“MOMENTS. A History of Performance in 10 acts”

2012, March – April

I was a “witness” at the ZKM in Karlsruhe within the exihibition “MOMENTS. A History of Performance in 10 acts” curated by Sigrid Gareis, Georg Schollhammer and Boris Charmatz. The curatorial idea was to reflect upon ways to exhibit 10 women pioneer (political) performance artists’ work (Marina Abramović, Simone Forti, Sanja Iveković, Graciela Carnevale, Lynn Hershman Leeson, Yvonne Rainer, Adrian Piper etc.) by inviting the artists themselves to live in the museum, by inviting contemporary artists and theoreticians (Ian Ritsema, Boris Charmatz, Christine De Smedt, Meg Stuart, Burkhard Stang etc.) to reflect and act upon the possibilities of reenactment, by inviting a filmmaker (Ruti Sela) to documment what she considered worth docummenting (the pioneer’s works’ „relics” or the (re)enactments of the contemporary artists in the frame of an open lab and, last, but not least 10 young witnesses (artists and thoreticians) were invited to witness the whole process and also reflect on the terminology „witness” by deciding when to be contemplative and passive and when to act or react.
The main curatorial requirement has been for me to constantly consider and reconsider my positioning there. When interventions, my actions were: a proposal to all the witnesses to sleep for 1h in the exhibition space (where we would anyway somehow live 8 hours a day, 5 days a week for 2 months); a 10’ performative presentation of Simone Forti’s display to the visitors in a guided tour inside the Open Lab curated by Bors Charmatz (and what I decided that must be brought to present and offered as an experience was Simone Forti’s very presence – she has been there a week ago – and voice to tell the story of her works, so I „channelled” with her in what was called Being (with) Simone Forti). For the Finissage, I presented a 30’ solo called “A Tedious Argumentation for the Overwhelming Question Do I Dare?”, where I finally positioned myself – in front of Simone Forti’s display but up in the air, on a wrong-located Wolfsburgerlighter (a vertical metallic display in contradiction to all the other straight rectangular displays) and there I spread my wings and did the impossible thing – flew like Philippe Petit between the Twin Towers and then up in the air I recited T.S. Eliot (it was about as political as I could, personally, get at the ZKM exhibition).
The exhibition/Finissage ended with a several hours “Exorcism” or techno-ritualistic practice to “finish” the exhibition we lived in for 2 months – a collective response from the witnesses.
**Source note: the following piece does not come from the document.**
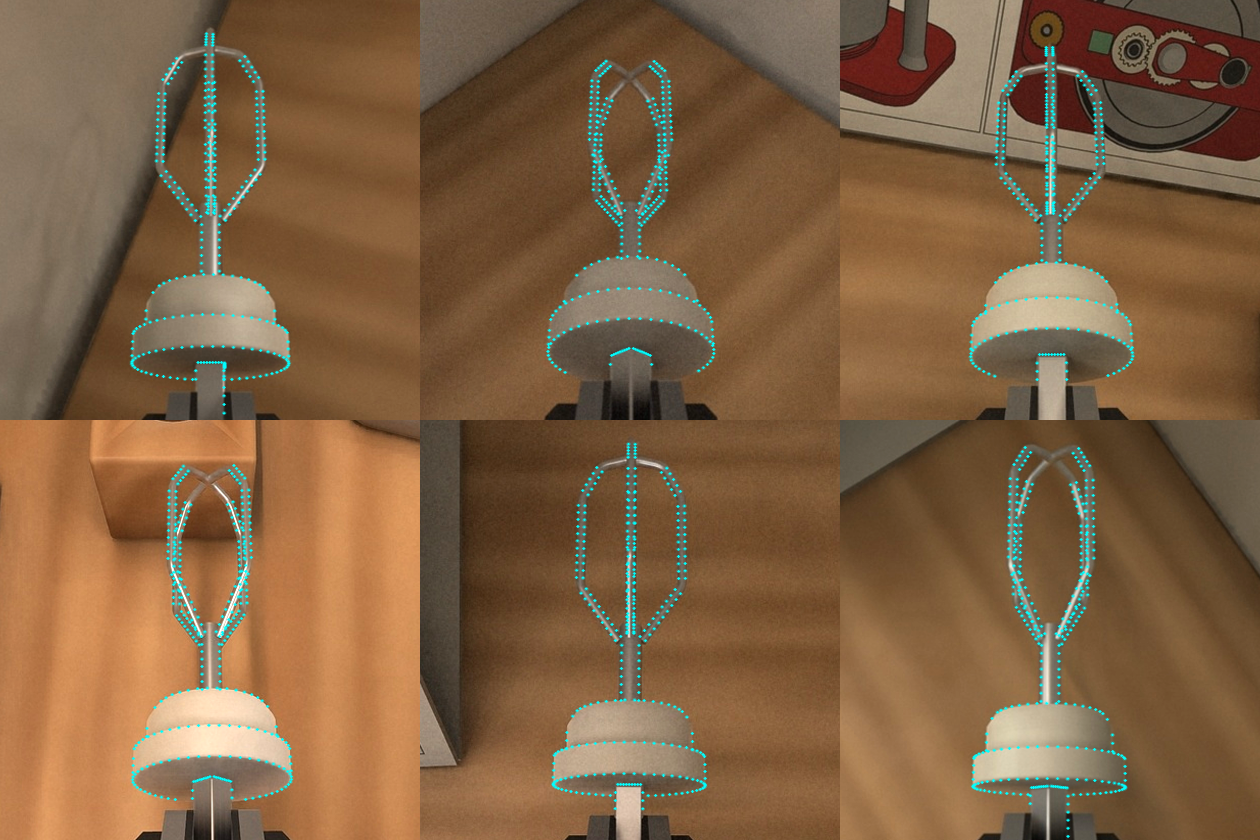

Being (with) Simone Forti – MOMENTS guided tour

„Noooooooooooo”

I have read about her or seen pictures and videos but I first really laid my eyes on Simone Forti’s face last week at ZKM when she introduced „Face Tunes” to the press, a piece from 1967 about a performer using a slide whisle and a motor to play a drawn score formed by real human profiles thus invoking their subliminal presence.

„I’ve never let the audience know they were listening to patterns derived from faces” – she wrote in 1974 in a beautiful little book called „Handbook in motion”. „I wanted people to listen to the music. I had faith that (…) they would unconsciously sense a familiar kind of order. As form seemed to be the storage place for presence, I hoped that translating a coherent aspect of a set of faces to a corresponding form might awaken a more primitive level of (…) ghost recognition”.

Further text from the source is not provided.